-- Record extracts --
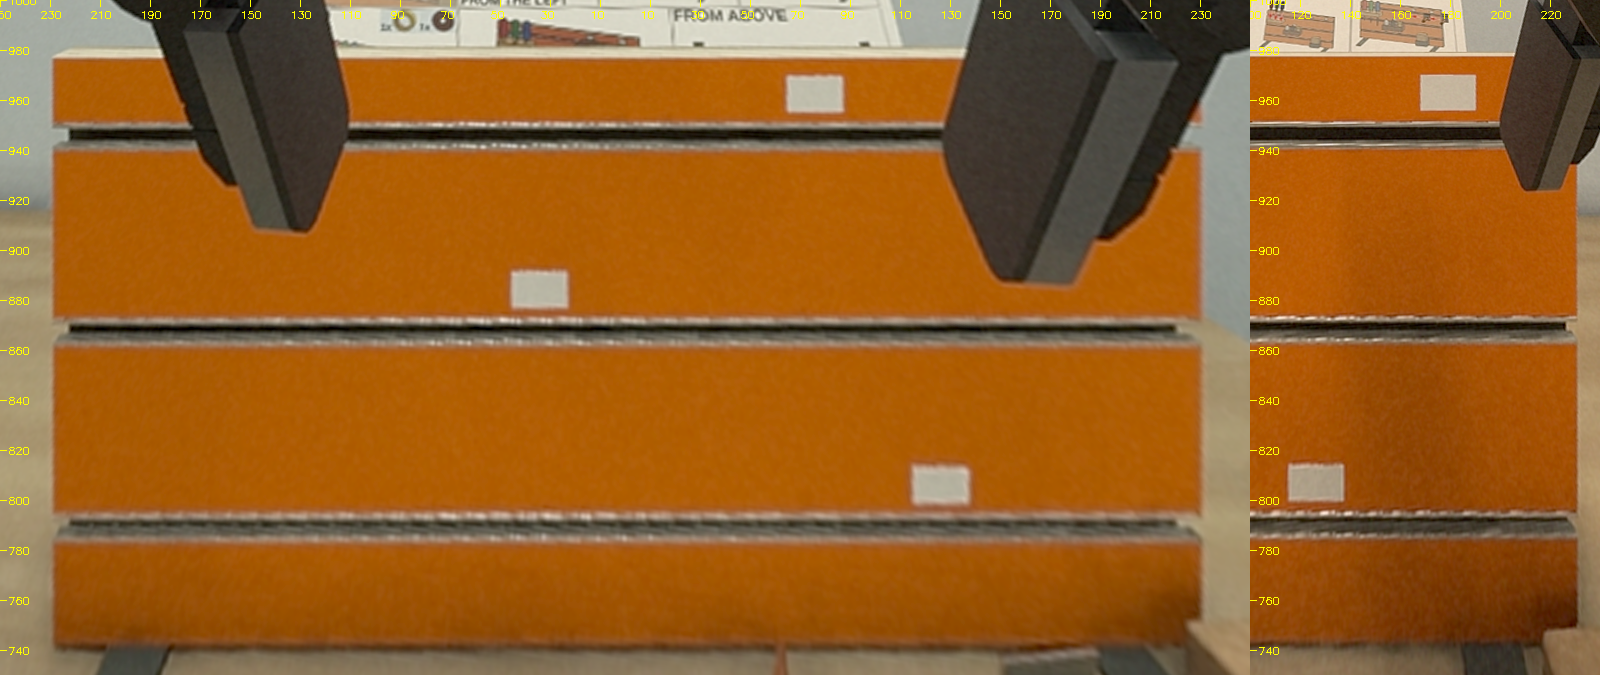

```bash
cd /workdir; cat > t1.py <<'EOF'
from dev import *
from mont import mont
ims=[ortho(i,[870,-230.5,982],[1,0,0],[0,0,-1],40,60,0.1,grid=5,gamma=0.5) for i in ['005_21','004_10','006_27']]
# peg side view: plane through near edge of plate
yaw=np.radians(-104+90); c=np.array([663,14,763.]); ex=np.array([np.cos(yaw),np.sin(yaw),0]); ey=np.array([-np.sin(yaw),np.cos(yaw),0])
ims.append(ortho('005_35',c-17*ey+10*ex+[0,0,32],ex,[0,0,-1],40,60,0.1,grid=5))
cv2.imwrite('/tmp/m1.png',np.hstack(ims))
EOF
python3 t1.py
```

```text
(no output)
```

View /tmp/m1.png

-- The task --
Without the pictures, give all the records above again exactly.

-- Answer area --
```bash
cd /workdir; cat > t1.py <<'EOF'
from dev import *
from mont import mont
ims=[ortho(i,[870,-230.5,982],[1,0,0],[0,0,-1],40,60,0.1,grid=5,gamma=0.5) for i in ['005_21','004_10','006_27']]
# peg side view: plane through near edge of plate
yaw=np.radians(-104+90); c=np.array([663,14,763.]); ex=np.array([np.cos(yaw),np.sin(yaw),0]); ey=np.array([-np.sin(yaw),np.cos(yaw),0])
ims.append(ortho('005_35',c-17*ey+10*ex+[0,0,32],ex,[0,0,-1],40,60,0.1,grid=5))
cv2.imwrite('/tmp/m1.png',np.hstack(ims))
EOF
python3 t1.py
```

```text
(no output)
```

View /tmp/m1.png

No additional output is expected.